Adverse cardiac events associated with antibody drug conjugates in cancer patients: a retrospective analysis on the FAERS database and randomized controlled trials

Abstract Antibody-drug conjugates (ADCs) are approved for use in cancers. Cardiovascular adverse reaction is a fatal adverse reaction associated with ADCs. The incidence of adverse cardiac events about ADCs has not been fully studied. We aimed to assess differences in cardiotoxicity among cancer patients treated with different ADCs. An observational retrospective pharmacovigilance study of ADC-related adverse cardiac events was conducted based on the FDA Adverse Event Reporting System (FAERS) and Open tools for data mining and analysis of pharmacoVigilance data (OpenVigil 2.1) website. We conducted a comprehensive search of articles published before 24 January 2024, using PubMed, Web of Science, Cochrane Library, Scopus, CINAHL, Embase databases, and the Clinical Trials website (https://clinicaltrials.gov). Primary outcomes include any cardiotoxicity. Secondary outcomes focused on heart failure. Network meta-analysis and subgroup analyses were conducted to synthesize results based on relative risk (RR) values.

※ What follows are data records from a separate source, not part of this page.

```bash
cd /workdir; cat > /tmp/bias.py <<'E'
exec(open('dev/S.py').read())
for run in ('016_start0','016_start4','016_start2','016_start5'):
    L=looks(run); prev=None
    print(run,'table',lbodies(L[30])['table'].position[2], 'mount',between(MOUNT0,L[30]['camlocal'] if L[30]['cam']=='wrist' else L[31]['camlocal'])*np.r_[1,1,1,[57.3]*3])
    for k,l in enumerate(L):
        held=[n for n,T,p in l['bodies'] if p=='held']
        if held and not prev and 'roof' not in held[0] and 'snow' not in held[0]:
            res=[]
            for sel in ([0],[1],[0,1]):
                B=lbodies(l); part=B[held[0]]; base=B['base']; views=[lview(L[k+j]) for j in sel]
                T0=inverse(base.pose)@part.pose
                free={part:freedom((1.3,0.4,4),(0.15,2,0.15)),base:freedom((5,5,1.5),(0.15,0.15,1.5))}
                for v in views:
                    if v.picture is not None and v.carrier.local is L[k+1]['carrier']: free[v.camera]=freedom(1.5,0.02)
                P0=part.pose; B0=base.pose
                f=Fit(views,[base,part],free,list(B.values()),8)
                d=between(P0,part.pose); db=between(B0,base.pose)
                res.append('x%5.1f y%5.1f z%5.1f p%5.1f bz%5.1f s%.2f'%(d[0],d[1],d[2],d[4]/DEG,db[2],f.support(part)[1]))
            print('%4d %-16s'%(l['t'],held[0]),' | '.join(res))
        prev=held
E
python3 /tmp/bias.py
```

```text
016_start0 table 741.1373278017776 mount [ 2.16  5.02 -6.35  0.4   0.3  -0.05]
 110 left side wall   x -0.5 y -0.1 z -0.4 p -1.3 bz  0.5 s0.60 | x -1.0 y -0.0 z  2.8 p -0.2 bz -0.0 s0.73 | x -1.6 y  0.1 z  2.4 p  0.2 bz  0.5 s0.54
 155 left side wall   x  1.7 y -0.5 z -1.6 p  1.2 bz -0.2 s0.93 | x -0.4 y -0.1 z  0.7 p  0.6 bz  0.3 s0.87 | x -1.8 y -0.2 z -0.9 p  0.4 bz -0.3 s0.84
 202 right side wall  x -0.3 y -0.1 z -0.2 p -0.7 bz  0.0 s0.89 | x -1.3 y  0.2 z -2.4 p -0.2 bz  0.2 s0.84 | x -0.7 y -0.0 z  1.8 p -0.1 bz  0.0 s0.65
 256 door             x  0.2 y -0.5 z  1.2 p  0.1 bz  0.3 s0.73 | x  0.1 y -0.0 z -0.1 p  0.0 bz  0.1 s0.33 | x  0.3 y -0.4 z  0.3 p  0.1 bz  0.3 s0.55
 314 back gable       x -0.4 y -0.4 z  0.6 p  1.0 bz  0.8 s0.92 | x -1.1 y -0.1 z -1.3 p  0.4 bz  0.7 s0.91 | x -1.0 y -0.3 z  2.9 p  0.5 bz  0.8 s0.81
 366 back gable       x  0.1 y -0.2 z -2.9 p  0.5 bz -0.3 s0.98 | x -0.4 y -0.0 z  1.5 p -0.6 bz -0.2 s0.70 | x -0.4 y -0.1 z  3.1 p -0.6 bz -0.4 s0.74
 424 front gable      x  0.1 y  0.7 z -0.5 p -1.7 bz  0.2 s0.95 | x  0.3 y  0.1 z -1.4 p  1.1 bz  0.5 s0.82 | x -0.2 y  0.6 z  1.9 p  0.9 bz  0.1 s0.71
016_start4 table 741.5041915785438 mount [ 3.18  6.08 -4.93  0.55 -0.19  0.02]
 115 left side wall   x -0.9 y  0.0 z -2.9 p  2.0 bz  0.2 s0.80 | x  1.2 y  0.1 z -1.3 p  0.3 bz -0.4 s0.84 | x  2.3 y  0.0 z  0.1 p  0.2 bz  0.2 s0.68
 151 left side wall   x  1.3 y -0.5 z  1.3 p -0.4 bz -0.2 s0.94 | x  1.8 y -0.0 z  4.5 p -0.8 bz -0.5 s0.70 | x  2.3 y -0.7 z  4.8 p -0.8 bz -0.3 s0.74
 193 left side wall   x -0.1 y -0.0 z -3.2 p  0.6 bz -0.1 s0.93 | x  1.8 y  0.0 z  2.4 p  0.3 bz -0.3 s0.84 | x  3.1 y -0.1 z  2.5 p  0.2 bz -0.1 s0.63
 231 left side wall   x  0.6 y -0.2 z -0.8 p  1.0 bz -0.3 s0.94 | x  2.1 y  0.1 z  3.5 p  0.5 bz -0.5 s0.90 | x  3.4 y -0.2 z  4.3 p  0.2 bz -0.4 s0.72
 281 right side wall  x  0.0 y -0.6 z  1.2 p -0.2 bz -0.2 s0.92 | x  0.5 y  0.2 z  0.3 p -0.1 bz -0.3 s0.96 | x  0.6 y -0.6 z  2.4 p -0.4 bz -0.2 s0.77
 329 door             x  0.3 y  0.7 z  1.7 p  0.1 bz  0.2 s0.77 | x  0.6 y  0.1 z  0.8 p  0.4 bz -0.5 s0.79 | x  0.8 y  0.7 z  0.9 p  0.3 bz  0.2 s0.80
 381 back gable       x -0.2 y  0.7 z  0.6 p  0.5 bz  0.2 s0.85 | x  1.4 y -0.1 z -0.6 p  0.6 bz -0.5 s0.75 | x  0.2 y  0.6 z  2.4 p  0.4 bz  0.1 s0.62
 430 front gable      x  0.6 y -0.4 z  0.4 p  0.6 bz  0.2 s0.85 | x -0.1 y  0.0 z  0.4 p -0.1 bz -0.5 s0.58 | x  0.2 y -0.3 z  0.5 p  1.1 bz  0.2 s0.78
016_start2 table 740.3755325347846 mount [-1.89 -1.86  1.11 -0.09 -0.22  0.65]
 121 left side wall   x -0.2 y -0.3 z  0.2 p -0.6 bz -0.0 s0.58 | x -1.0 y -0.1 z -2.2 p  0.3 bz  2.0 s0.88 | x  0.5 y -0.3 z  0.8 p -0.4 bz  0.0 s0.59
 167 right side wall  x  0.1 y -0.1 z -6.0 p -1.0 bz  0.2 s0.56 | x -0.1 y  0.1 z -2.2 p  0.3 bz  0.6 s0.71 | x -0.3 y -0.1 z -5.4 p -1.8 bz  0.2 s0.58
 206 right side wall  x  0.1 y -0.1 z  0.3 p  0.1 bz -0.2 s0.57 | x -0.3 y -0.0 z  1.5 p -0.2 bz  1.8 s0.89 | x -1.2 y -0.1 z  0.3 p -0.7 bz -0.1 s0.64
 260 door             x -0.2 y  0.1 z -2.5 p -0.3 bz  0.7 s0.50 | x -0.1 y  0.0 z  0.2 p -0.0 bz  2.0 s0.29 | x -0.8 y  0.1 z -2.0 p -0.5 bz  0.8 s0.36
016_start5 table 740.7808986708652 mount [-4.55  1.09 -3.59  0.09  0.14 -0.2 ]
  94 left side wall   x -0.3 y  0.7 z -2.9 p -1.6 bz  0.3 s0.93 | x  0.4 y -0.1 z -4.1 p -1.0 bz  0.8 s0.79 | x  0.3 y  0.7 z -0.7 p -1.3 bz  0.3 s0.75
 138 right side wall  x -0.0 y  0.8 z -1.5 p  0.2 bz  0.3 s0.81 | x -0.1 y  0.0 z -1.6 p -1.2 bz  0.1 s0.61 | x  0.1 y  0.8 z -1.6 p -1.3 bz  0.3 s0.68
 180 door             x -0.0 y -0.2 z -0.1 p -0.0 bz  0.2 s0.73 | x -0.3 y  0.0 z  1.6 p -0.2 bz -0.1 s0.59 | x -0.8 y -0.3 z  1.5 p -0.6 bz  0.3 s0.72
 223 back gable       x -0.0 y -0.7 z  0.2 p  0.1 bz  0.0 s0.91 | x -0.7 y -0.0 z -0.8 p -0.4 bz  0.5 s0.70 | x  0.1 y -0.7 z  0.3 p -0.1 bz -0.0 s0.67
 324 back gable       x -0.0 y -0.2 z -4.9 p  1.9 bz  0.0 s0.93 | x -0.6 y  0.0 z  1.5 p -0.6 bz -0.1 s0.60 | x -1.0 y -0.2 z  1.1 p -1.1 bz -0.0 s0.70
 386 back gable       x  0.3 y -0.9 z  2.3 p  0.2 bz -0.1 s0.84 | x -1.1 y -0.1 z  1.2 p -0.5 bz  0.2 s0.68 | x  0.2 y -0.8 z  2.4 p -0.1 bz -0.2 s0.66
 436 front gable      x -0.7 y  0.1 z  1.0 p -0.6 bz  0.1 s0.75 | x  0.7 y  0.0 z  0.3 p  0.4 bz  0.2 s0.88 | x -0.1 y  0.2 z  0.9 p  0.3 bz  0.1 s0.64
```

Surface under the cumulative ranking curve (SUCRA) values were calculated for risk ranking among ADCs according to the types and target of ADCs. A total of 1522 cases of cardiac adverse events from FAERS associated with ADC treatments. All ADCs showed disproportionate association in cardiac adverse events. Gender and age factors are considered to have an influential role in the cardiotoxicity induced by ADCs. The network meta-analysis showed that the overall incidence rate was 17.12% [95% confidence interval (CI): 13.36%, 20.88%]. Brentuximab vedotin has the RR value of 1.78 (95% CI: 1.13, 2.82). HER-2-targeted ADCs have the RR value of 0.61 (95% CI: 0.42, 0.89). Polatuzumab vedotin and enfortumab vedotin have SUCRA values of 82.6 and 22.0, respectively. The SUCRA values of ADC targeting FRα and TROP-2 were 75.6 and 18.8, respectively. Cardiac adverse events are associated with ADCs. ADCs targeting HER-2 show lower cardiac toxicity. Brentuximab vedotin is associated with higher cardiac toxicity. Polatuzumab vedotin has the highest risk for cardiac toxicity, and enfortumab vedotin has the lowest risk. ADC targeting FRα has the highest risk of cardiotoxicity, and ADC targeting TROP-2 has the lowest risk.